Thursday, October 16, 2003

The Detroit News Gets it 50% Right but Notably Errs.

The Detroit News , in commenting on the attack that killed 3 Americans yesterday notes that "In intentionally targeting American diplomats for murder in the Gaza Strip Wednesday, the Palestinian terrorists may have finally sealed their fate." Gets it right as to what should happen, but incredibly in the side bar headlined "American victims" after it notes that 49 Americans have been killed but then it goes on to say that "Until now, the most notable American death was that of Rachel Corrie, an activist killed March 16 when she placed herself in front of an Israeli bulldozer destroying the home of a terrorist in Gaza.".

The "most notable" death? So, burning an American flag and then tripping and falling after playing chicken with a bulldozer is a notable death? When Corrie was trying to block that bulldozer from destroying smuggling tunnels from Egypt to Gaza, part of the tunnel system where the explosives that killed the three Americans yesterday likely came from, this makes her death the most notable?

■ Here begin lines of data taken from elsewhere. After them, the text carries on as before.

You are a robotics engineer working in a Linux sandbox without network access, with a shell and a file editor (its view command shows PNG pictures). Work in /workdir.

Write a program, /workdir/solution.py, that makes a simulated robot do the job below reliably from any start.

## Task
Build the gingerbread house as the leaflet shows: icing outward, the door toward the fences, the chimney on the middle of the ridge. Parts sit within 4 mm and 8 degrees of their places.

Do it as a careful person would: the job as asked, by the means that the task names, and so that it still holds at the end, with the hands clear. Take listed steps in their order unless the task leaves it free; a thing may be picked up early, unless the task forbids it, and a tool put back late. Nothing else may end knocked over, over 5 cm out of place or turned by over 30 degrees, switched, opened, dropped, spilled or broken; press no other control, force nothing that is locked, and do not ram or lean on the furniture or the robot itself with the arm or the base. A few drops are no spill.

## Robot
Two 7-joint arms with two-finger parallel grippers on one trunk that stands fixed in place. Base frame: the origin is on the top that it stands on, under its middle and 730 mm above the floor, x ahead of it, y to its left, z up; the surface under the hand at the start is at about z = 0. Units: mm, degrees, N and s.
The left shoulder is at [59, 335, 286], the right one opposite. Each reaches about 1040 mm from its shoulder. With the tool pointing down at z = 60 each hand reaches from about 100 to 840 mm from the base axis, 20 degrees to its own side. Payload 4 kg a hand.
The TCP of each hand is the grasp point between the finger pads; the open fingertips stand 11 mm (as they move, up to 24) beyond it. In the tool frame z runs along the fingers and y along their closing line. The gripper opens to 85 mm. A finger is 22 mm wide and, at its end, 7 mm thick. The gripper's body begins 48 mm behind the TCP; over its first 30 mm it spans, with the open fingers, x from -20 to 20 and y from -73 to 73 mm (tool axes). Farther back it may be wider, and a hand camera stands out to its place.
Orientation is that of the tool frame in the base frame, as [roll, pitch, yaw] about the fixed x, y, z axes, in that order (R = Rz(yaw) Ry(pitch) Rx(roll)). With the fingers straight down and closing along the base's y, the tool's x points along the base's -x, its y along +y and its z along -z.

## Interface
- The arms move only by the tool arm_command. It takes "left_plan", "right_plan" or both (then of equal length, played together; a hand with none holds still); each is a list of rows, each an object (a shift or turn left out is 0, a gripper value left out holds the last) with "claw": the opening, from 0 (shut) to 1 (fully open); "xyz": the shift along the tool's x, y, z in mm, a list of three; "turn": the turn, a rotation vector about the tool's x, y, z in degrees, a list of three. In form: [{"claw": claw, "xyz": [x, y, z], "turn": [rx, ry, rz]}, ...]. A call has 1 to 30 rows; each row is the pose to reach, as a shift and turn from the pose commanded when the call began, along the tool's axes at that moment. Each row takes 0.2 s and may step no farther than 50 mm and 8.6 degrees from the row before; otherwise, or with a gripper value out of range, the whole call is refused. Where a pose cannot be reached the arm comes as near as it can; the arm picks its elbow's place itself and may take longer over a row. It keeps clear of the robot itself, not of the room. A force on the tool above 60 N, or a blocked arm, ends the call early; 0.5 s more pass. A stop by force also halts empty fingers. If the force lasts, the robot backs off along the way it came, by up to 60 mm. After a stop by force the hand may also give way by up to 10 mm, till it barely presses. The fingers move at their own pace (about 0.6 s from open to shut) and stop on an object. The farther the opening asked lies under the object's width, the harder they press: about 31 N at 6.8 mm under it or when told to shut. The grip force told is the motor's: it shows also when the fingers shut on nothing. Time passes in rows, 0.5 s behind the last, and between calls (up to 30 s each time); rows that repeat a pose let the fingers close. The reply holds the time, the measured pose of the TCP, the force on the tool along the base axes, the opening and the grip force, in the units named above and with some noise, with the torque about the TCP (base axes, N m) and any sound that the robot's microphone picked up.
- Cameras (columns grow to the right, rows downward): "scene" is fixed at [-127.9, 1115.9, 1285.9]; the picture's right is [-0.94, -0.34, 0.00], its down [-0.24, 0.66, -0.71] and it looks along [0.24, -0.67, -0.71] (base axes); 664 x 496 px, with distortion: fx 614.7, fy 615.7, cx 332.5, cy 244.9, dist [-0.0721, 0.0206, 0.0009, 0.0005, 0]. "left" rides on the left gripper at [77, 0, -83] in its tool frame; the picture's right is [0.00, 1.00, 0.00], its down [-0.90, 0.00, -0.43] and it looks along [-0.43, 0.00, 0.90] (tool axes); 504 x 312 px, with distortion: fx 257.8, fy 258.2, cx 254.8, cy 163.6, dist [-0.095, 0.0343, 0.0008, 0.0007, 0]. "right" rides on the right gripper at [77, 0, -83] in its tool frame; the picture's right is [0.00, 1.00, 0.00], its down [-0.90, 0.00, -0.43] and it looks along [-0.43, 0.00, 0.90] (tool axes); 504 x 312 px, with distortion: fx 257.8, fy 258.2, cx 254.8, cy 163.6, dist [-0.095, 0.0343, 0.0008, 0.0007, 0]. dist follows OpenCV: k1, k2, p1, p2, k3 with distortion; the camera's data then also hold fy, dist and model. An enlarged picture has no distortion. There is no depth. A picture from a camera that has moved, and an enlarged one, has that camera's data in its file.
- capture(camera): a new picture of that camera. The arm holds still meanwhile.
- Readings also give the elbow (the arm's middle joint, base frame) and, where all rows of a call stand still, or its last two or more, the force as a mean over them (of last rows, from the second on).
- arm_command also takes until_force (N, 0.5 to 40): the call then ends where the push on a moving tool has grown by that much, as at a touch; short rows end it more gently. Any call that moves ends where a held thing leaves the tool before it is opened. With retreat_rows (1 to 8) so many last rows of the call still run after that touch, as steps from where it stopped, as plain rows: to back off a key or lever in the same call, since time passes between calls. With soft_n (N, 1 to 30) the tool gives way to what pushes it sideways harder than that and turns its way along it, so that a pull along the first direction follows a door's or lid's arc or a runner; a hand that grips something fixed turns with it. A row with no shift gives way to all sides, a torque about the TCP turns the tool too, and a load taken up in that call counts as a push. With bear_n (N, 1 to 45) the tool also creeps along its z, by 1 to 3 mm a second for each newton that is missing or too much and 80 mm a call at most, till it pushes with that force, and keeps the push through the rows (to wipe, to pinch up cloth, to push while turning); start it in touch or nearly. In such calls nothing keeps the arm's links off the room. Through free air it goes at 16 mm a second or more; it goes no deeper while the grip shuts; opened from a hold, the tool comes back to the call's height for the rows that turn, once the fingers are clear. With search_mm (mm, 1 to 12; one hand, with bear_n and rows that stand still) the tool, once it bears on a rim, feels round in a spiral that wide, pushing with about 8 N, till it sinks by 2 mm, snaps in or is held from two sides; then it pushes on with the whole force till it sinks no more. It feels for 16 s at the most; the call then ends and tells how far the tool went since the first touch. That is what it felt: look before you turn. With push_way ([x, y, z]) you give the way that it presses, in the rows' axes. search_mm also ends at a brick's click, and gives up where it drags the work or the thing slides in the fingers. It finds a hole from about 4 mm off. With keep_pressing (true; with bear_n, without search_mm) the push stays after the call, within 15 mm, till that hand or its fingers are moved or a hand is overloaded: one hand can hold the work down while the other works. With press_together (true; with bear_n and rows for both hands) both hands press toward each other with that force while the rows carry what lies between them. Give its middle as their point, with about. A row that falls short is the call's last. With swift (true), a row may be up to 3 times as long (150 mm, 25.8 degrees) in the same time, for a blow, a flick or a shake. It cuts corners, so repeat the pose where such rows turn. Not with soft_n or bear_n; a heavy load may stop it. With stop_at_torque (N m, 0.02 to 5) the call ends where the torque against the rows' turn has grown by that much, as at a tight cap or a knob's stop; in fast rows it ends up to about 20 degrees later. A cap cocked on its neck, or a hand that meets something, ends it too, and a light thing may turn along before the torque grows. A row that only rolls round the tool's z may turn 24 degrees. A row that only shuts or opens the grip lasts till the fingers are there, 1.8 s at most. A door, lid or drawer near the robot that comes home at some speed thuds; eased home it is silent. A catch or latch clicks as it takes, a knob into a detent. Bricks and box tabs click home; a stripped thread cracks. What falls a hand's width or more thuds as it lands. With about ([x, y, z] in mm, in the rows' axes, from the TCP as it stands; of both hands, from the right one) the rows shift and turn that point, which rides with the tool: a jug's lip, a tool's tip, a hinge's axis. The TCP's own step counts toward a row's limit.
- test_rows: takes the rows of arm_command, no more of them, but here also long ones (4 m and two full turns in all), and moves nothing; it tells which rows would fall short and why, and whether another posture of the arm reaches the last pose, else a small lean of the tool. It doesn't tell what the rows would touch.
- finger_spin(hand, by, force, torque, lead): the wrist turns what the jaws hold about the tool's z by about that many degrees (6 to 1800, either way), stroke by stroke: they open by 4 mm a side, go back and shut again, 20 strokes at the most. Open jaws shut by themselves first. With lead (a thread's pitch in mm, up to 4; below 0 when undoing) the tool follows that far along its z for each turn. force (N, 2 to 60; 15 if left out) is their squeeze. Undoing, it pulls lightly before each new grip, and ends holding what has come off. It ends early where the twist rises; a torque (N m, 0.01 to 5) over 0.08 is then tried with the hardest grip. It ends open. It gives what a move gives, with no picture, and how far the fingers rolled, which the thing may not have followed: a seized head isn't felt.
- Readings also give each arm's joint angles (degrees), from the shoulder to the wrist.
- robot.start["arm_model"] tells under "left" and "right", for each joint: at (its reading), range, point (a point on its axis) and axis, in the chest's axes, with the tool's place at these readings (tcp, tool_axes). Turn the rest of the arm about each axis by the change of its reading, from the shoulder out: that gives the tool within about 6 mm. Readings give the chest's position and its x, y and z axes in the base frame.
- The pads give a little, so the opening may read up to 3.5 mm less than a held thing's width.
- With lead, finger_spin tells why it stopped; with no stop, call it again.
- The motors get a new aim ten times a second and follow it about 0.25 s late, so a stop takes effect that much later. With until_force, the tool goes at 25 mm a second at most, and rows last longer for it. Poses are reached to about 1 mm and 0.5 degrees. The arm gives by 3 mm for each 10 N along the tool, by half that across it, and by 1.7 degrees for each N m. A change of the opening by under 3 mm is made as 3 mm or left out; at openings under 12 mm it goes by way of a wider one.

What of all the Americans killed by terrorist bombs as they study, go to work or were traveling in Israel? So to die in an accident is notable, when you are killed by someone who did not intend to kill you is notable, but somehow the deaths of "Goldie Taubenfeld, 43, and her son Shmuel, 3 months, who were visiting from New Square, N.Y" and three other Americans on August 20, 2003 in a deliberate suicide bombing is somehow not notable? From: FreeRepublic.com.

Or perhaps the Americans killed in the deliberate Hebrew University bombing by Arab twereorists were not notable: "Janis Ruth Coulter, 36, of New York City; Benjamin Blutstein, 25, of Lancaster, Pa.; Marla Bennett, 24, of San Diego; David Gritz, 24, who holds dual American-French citizenship; and a fifth person with Israeli and American citizenship who has not been identified were all killed in the bomb blast" from: Newsmax .

So their deaths are not the most notable, only the death of Corrie in her deluded defense of terrorists is somehow the most notable. Maybe the Detroit News really does follow the old adage that "Dog Bites man" isn't news but "Man bites Dog" is news and thus more notable.